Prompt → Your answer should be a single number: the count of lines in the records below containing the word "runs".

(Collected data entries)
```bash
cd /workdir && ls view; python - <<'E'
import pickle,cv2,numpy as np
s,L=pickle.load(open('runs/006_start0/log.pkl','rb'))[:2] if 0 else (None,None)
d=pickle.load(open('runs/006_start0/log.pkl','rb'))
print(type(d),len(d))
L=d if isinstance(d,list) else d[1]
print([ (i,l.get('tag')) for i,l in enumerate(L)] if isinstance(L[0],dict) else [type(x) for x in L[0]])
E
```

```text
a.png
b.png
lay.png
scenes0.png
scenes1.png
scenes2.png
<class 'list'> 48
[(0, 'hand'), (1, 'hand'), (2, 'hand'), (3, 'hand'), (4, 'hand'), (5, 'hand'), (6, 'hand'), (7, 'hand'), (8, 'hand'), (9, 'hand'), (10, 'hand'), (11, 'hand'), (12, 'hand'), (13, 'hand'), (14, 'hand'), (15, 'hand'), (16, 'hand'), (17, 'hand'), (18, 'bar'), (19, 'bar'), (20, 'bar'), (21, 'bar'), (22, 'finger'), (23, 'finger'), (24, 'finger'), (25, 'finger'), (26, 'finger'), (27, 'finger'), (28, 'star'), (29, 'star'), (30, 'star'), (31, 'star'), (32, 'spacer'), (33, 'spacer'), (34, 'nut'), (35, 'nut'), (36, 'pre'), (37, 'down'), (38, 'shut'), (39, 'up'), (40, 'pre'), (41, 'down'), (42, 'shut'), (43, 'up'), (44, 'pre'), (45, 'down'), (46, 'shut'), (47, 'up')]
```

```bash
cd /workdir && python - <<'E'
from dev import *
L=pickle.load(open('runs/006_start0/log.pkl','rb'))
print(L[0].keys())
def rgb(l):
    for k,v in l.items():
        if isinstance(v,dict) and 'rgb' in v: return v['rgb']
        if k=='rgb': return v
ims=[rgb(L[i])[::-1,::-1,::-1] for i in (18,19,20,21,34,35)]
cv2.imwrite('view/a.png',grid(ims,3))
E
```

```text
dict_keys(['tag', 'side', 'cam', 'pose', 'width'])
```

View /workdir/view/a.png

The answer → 3